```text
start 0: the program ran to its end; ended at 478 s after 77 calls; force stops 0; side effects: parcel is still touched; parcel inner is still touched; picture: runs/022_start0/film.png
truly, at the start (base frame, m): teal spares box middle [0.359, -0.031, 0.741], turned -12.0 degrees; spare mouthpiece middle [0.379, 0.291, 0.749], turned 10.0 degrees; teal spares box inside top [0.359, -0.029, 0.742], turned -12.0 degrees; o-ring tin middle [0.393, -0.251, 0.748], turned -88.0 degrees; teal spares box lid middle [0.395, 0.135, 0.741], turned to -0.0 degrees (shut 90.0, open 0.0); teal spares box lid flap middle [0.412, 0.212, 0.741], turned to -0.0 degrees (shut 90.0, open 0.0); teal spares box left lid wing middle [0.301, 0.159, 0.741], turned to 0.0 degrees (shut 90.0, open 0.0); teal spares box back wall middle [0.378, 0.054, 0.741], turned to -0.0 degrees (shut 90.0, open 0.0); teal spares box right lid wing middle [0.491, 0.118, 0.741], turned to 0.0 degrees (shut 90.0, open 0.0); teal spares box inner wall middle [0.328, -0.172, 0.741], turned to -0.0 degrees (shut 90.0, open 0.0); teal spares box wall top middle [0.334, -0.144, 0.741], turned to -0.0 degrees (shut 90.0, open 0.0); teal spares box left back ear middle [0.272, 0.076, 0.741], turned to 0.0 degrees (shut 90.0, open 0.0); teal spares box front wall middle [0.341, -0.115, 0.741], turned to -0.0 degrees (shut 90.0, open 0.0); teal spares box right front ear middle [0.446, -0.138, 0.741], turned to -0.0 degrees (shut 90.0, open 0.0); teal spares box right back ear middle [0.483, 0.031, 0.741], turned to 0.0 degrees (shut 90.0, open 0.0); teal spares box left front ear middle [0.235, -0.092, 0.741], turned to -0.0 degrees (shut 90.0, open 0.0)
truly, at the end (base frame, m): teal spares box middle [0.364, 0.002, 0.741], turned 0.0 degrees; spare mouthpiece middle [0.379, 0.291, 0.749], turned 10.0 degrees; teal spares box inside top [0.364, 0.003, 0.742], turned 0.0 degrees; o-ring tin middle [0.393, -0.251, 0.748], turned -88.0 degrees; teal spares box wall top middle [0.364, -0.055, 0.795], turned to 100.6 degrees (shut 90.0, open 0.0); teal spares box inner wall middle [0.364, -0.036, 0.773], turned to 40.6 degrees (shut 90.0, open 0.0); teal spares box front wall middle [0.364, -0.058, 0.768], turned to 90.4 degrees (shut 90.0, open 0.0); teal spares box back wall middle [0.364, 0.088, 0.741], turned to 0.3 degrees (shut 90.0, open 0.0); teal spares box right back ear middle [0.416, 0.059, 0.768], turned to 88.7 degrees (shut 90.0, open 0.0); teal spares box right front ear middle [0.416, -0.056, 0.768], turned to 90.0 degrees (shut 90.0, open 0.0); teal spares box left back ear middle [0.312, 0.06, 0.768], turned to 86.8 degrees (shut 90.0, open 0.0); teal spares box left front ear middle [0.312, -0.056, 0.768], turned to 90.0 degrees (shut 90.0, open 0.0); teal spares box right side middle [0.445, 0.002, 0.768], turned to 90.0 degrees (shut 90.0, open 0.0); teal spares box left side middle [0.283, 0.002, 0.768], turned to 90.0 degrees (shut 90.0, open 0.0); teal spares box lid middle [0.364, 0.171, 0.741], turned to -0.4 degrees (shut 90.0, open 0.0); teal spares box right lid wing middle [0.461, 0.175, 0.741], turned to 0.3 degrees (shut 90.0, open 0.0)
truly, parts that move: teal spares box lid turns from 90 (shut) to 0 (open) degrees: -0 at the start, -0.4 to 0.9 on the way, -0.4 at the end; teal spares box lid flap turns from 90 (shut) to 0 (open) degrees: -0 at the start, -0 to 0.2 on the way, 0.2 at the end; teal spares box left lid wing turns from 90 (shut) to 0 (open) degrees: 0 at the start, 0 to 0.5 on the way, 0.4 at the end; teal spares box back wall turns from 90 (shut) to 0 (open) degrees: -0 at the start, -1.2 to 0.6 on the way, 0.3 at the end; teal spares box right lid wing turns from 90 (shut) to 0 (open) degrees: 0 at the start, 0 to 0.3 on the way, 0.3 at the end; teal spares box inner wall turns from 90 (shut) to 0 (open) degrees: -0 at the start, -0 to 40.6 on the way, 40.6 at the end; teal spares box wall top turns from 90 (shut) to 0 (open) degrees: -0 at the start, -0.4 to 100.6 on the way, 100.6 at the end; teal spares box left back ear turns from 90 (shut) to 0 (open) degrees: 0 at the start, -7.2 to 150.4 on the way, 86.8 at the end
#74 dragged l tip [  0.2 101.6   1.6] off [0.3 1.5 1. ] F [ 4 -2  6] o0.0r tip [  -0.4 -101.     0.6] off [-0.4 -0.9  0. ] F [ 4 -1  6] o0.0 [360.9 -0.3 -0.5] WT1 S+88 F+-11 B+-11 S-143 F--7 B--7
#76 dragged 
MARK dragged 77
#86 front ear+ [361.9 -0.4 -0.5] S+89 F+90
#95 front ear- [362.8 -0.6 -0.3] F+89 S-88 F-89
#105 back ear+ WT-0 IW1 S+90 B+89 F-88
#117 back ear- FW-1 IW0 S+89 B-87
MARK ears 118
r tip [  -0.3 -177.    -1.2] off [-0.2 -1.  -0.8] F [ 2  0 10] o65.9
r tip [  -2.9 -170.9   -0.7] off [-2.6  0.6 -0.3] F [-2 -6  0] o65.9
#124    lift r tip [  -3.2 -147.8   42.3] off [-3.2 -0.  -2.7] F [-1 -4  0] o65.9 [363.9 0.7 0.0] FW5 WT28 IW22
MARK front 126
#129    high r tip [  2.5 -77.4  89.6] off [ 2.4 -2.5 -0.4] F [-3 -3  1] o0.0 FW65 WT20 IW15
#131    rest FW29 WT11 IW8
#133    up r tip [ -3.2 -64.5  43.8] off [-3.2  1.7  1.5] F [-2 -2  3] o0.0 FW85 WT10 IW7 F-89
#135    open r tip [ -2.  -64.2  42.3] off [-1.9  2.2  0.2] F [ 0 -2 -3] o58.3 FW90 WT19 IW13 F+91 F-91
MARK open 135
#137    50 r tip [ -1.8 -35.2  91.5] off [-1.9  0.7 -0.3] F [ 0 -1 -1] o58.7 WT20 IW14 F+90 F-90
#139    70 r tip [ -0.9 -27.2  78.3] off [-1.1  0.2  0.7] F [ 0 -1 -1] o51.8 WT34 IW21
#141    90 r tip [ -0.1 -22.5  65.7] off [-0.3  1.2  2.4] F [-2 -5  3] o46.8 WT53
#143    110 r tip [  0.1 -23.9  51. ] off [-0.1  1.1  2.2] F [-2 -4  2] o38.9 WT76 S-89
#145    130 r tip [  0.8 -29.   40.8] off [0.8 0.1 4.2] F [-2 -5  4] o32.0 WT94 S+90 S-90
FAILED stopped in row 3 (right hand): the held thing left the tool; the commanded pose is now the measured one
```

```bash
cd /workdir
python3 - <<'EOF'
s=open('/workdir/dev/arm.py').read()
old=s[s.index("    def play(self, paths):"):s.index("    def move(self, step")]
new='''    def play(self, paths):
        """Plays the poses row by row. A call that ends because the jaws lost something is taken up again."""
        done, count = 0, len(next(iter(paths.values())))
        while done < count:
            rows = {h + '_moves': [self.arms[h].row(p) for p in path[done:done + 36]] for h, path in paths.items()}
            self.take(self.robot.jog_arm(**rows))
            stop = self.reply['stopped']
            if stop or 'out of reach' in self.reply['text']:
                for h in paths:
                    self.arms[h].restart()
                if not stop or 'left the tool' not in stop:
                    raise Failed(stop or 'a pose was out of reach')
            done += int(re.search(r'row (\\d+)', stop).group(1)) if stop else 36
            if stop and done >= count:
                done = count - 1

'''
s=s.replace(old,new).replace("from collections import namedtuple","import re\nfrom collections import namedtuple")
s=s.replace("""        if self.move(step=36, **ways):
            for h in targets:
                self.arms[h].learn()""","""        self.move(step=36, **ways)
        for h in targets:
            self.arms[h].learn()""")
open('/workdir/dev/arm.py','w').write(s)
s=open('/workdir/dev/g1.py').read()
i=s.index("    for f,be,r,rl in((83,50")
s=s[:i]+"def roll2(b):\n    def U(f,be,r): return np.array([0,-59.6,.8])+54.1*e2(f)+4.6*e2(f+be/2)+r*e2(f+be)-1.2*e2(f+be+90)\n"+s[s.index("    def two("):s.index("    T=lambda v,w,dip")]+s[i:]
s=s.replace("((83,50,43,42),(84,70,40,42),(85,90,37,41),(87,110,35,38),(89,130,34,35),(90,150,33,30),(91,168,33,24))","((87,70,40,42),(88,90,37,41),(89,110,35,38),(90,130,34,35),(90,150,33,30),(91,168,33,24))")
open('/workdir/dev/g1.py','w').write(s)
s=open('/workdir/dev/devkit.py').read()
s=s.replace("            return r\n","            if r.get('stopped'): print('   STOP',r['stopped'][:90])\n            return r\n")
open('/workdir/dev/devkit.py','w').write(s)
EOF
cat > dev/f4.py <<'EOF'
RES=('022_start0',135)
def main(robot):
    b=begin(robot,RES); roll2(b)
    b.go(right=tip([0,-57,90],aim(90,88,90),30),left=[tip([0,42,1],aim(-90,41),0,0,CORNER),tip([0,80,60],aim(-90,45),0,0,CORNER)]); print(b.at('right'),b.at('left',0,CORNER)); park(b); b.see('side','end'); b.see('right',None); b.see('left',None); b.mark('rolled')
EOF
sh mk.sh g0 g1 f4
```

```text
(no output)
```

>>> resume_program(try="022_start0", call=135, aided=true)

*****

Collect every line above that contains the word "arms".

            rows = {h + '_moves': [self.arms[h].row(p) for p in path[done:done + 36]] for h, path in paths.items()}
                    self.arms[h].restart()
                self.arms[h].learn()""","""        self.move(step=36, **ways)
            self.arms[h].learn()""")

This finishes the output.